Daya Saing Perikanan Menurun
KELAUTAN Daya Saing Perikanan Menurun
JAKARTA, KOMPAS- Daya saing perikanan Indonesia menunjukkan pelemahan. Selain perikanan tangkap yang cenderung stagnan, Indonesia dinilai belum mampu mengoptimalkan pengolahan ikan yang bernilai tambah.
Hal itu terungkap dalam Diskusi Visi Misi Kelautan dan Perikanan Calon Presiden 2014: Tantangan dan Peluang Nelayan Tradisional, di Jakarta, Kamis (19/6).
Direktur Eksekutif Indonesia for Global Justice Riza Damanik mengemukakan, pengolahan produk perikanan terus menurun. Tahun 2008, kontribusi produk ikan olahan tercatat 40 persen dari total produk ikan nasional. Namun, pada tahun 2013, produk olahan ikan menurun, yakni hanya 20-30 persen dari total produksi ikan. Total produksi perikanan mencapai 18,8 juta ton meliputi perikanan tangkap 5,4 juta ton dan perikanan budidaya 13 juta ton.
Ketertinggalan nilai tambah perikanan menjadi ironis mengingat Indonesia merupakan produsen ikan terbesar dunia setelah Tiongkok. “Liberalisasi perikanan pada Masyarakat Ekonomi ASEAN 2015 harus disikapi dengan mendorong kualitas sumber daya manusia dan produk bernilai tambah,“ kata Riza.
Jumlah tenaga kerja di sektor pengolahan juga masih tertinggal. Menurut Riza, dari total 13,8 juta orang tenaga kerja di sektor perikanan, hanya 10 persen tenaga kerja di sektor pengolahan. Selebihnya,50,4 persen di sektor produksi dan 36 persen di pemasaran.
Daya saing lemah
Menurut Riza, lemahnya daya saing sektor perikanan merupakan ancaman dalam menghadapi MEA 2015. Di tingkat ASEAN, Indonesia hanya di peringkat ketiga dalam sektor perikanan.
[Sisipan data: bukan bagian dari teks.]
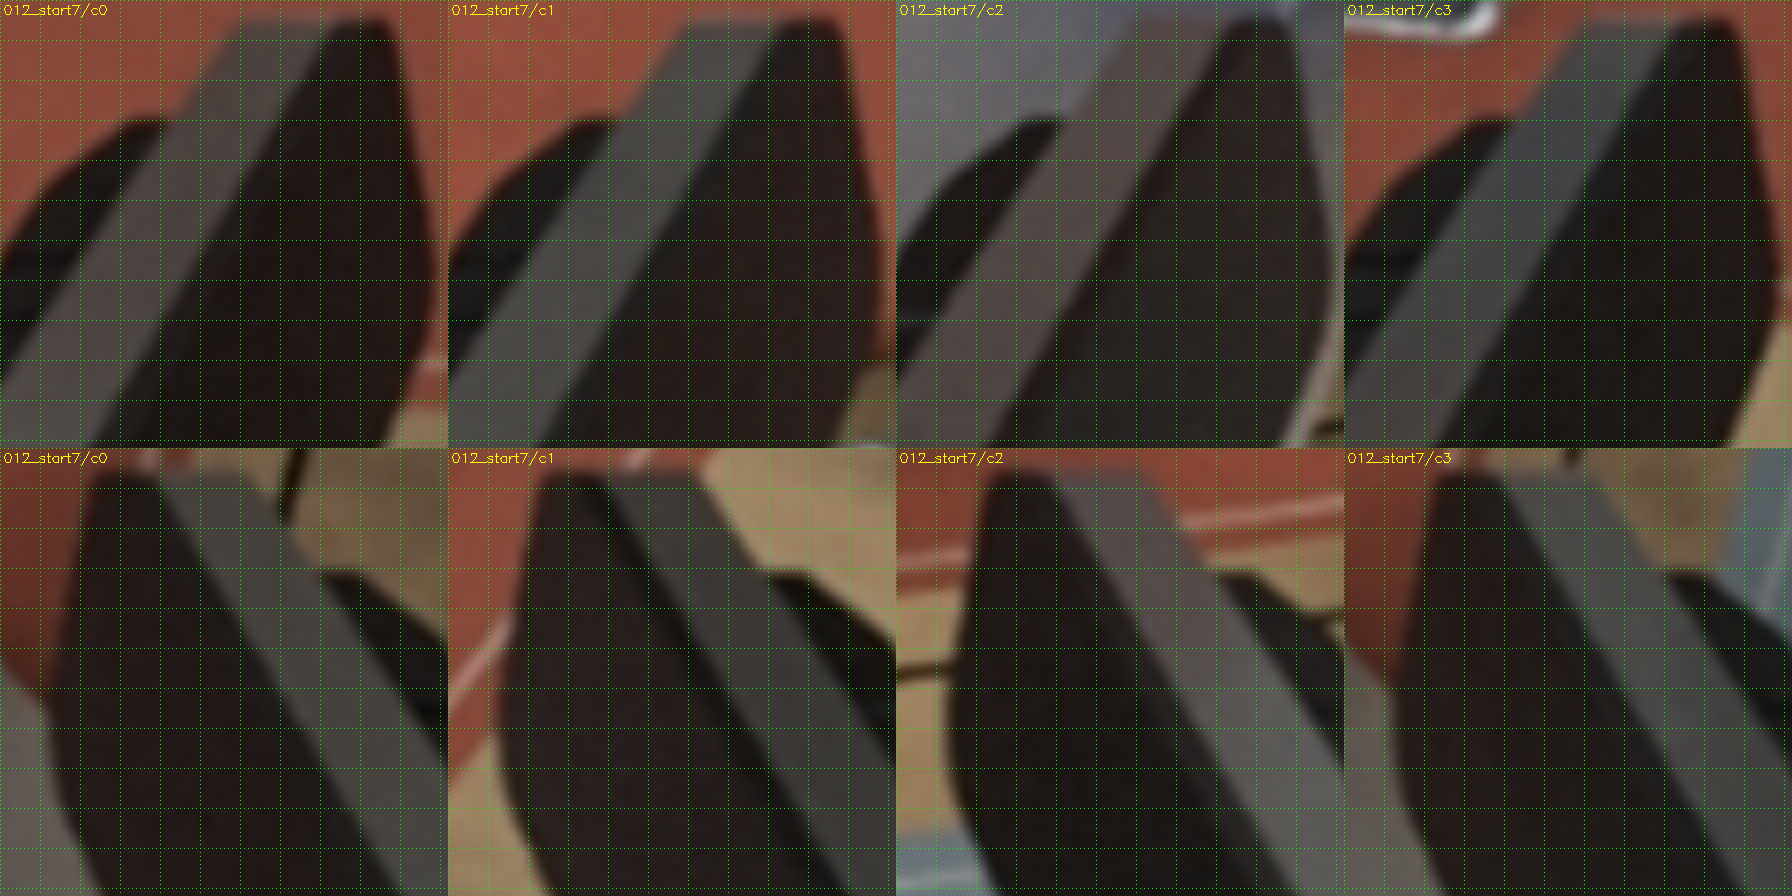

Sementara itu konsumsi ikan masyarakat terus meningkat seiring pertumbuhan penduduk dan minat makan ikan. Di tingkat nasional, tingkat konsumsi ikan tahun 2013 mencapai 35,15 kilogram (kg) per kapita dan diprediksi menjadi 40 kg per kapita dalam kurun 5 tahun.
Senada dengan itu, Sekretaris Jenderal Koalisi Rakyat untuk Keadilan Perikanan (KIARA) Abdul Halim,mengemukakan, sudah saatnya ekspor ikan dioptimalkan dalam bentuk olahan.
Ia mencontohkan, Indonesia sebagai produsen tuna terbesar dunia selama ini mengedepankan ekspor ikan dalam bentuk utuh atau gelondongan. Ikan utuh yang diekspor kemudian kembali masuk ke Indonesia dalam bentuk impor produk olahan.
Terobosan calon pesiden diharapkan mampu memperkuat nelayan, memberantas pencuri ikan,melakukan pembangunan pelabuhan yang lebih merata, serta melakukan reformasi perbankan agar mendukung permodalan bagi nelayan.
Hingga kini Indonesia juga belum mampu memanfaatkan wilayah tangkap Zona Ekonomi Eksklusif Indonesia (ZEEI) dan laut lepas yang kaya ikan. Dari total 2,3 juta nelayan di Tanah Air, sejumlah 99,5 persen kapal ikan menangkap ikan di perairan kepulauan. ZEEI hanya tersentuh oleh 0,5 persen dari jumlah kapal ikan nasional. Akibatnya, ZEEI menjadi sarang pencurian oleh kapal asing.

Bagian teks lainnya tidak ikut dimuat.